Carried out in 2006, Portrait was undertaken at a time of relative contentment for Zeng Fanzhi. As the artist explained, “Now life has undoubtedly been much better materially. However, the more change we have, the stronger I feel that something can never be changed. The things at my heart don’t allow the change. Though we have a better life I feel somehow uneasy.” He paints the concomitant shift from the imposition of Maoist philosophy of the social self and economic system that ruled every aspect of personal life, to a capitalist, liberalised economy. The protagonist represents China's emerging middle class echelon of society, one penetrated by Western traditions and values. It invokes national turmoil that have consistently driven the artist’s quest of the human condition, filtered through his own conflicted upbringing amidst the Chinese Cultural Revolution. The social function of Portrait is redolent of Godfrey Kneller's John Churchill, 1st Duke of Marlborough (Fig. 2). It also conjured an age of extravagant costume and cultivated ease. It highlights the subject's wealth, as a definition of class and identity. Clothing therefore is in essence a mirror of social, economic, political and cultural landscape. It is not only representations, but also a reconstitution of collective reminiscences within the historical present.

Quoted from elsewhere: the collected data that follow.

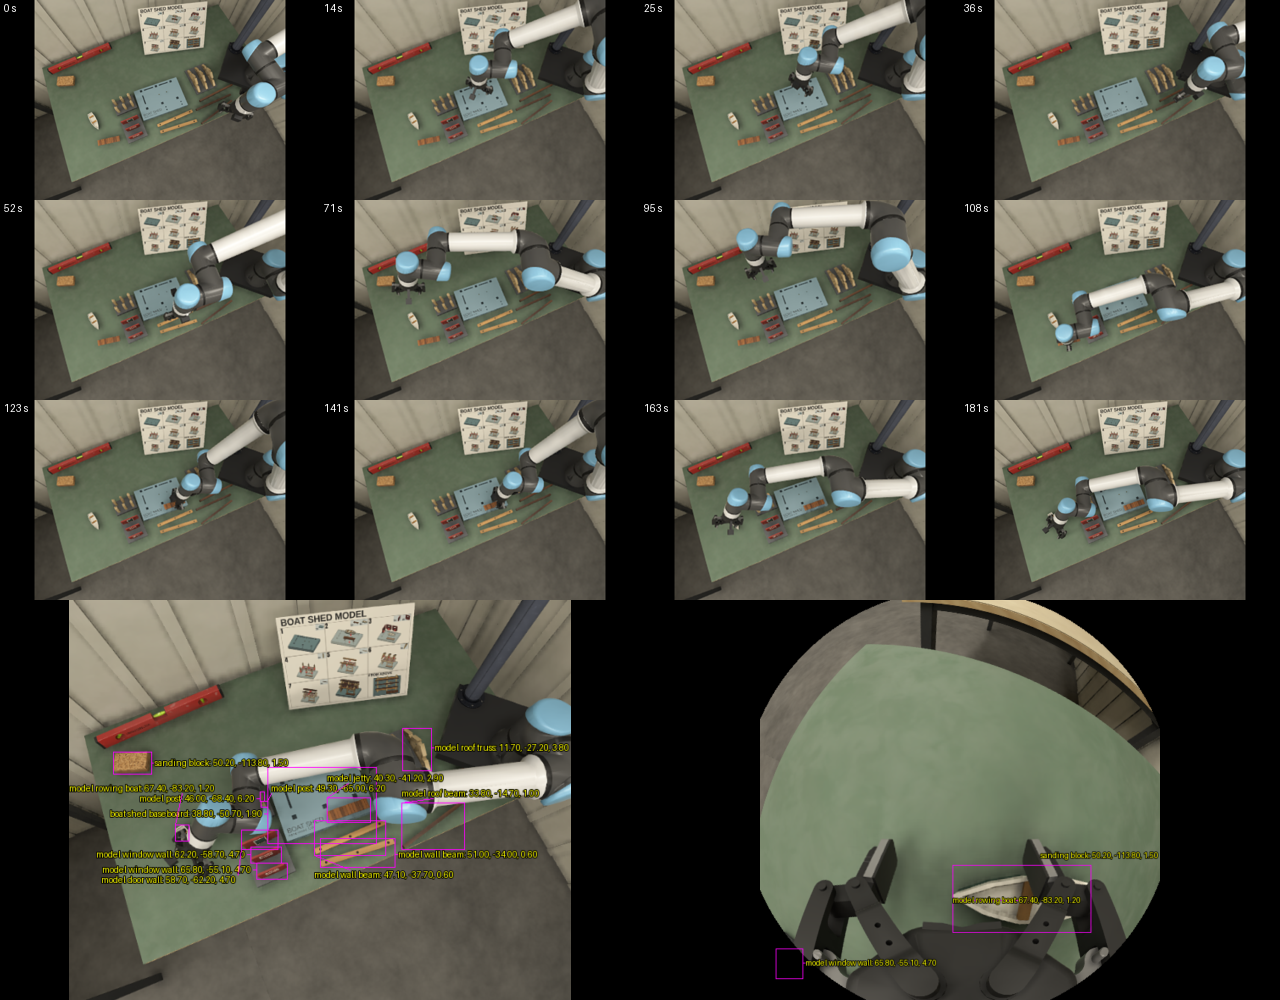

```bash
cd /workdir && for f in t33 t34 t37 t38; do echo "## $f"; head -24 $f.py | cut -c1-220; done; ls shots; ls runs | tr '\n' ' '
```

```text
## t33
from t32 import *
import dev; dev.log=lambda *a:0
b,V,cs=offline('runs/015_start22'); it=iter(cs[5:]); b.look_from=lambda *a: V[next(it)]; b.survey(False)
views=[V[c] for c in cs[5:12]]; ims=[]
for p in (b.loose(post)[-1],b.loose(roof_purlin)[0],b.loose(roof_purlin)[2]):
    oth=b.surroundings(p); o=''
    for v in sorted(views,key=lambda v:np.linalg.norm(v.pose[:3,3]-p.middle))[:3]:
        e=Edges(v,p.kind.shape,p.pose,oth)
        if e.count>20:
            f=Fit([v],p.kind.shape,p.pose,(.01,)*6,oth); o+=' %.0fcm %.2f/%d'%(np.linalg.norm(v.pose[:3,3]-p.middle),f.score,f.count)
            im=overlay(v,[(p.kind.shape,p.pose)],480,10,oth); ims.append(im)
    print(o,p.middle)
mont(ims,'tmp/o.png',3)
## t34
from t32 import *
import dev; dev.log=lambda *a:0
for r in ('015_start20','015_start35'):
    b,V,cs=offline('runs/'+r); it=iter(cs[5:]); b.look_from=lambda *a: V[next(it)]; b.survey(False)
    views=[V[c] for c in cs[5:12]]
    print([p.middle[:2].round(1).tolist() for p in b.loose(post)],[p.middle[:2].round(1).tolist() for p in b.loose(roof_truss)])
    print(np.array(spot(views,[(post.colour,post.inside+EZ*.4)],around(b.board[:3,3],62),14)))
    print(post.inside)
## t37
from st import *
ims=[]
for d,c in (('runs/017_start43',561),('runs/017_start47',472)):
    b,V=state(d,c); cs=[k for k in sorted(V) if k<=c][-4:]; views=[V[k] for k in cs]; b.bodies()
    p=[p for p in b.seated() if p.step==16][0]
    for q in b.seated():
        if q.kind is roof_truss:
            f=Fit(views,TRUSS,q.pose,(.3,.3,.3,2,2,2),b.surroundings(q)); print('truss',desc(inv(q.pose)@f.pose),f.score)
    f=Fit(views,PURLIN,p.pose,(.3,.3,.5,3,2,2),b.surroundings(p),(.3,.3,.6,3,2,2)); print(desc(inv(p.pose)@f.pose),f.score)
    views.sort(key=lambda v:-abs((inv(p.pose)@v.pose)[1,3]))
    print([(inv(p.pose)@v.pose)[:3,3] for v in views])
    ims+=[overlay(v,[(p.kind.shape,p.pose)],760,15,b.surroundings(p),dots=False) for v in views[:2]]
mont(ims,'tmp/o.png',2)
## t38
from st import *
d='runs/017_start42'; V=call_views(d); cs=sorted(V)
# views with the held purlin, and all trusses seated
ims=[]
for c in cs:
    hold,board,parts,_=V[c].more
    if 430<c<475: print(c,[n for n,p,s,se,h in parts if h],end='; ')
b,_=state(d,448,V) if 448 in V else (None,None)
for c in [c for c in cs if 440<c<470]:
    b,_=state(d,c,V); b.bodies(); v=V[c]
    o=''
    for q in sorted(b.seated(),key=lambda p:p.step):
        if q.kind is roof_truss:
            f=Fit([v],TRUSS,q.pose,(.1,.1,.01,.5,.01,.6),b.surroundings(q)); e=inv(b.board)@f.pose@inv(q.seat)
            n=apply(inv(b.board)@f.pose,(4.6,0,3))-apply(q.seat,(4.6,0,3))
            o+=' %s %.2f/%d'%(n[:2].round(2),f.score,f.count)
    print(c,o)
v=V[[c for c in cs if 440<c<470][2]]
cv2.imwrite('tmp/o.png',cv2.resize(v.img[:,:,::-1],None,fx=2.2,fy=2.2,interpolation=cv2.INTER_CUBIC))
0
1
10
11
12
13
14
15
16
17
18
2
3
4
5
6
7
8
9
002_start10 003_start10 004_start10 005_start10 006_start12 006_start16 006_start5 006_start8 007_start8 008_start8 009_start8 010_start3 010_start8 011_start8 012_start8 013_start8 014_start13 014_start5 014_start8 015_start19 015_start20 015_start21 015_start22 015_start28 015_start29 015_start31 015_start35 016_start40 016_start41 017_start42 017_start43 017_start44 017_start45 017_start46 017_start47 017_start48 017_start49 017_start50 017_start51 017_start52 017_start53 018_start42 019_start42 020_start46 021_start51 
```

Clothes in contemporary China are about projecting personality, not about conforming. A newly capitalist, consumerist society has liberated the individual to become a free agent, agents of self-invention and self-representation. But Zeng Fanzhi advocates this is an exchange of environments that has only replaced one alienation with another. As such, this work has raised a question that runs through human history- What is Freedom. For Nietzsche often expresses his negative verdicts on freedom as unqualified denials, the true realisation of the will to power, genuine freedom, has rather to do with self-overcoming. In many ways, Portrait is a concise statement gesturing the materialist trappings of class aspirations and the associated strain on individual psyches, portrayed in the throes of re-acculturation, searching for a social role. The piercing psychological narratives, minimum of details and expressionist mannerism are evocative of Egon Schiele’s intensely personal images (Fig. 3). It displays a humanitarian responses and metaphorical testimonial to the existing reality.
The sheer honesty of Zeng Fanzhi’s works, and the reality with which he imbues every brushstroke, reveals his struggle to become more fundamentally human in a world pulverised by cynicism, avarice, and pernicious threats of authority.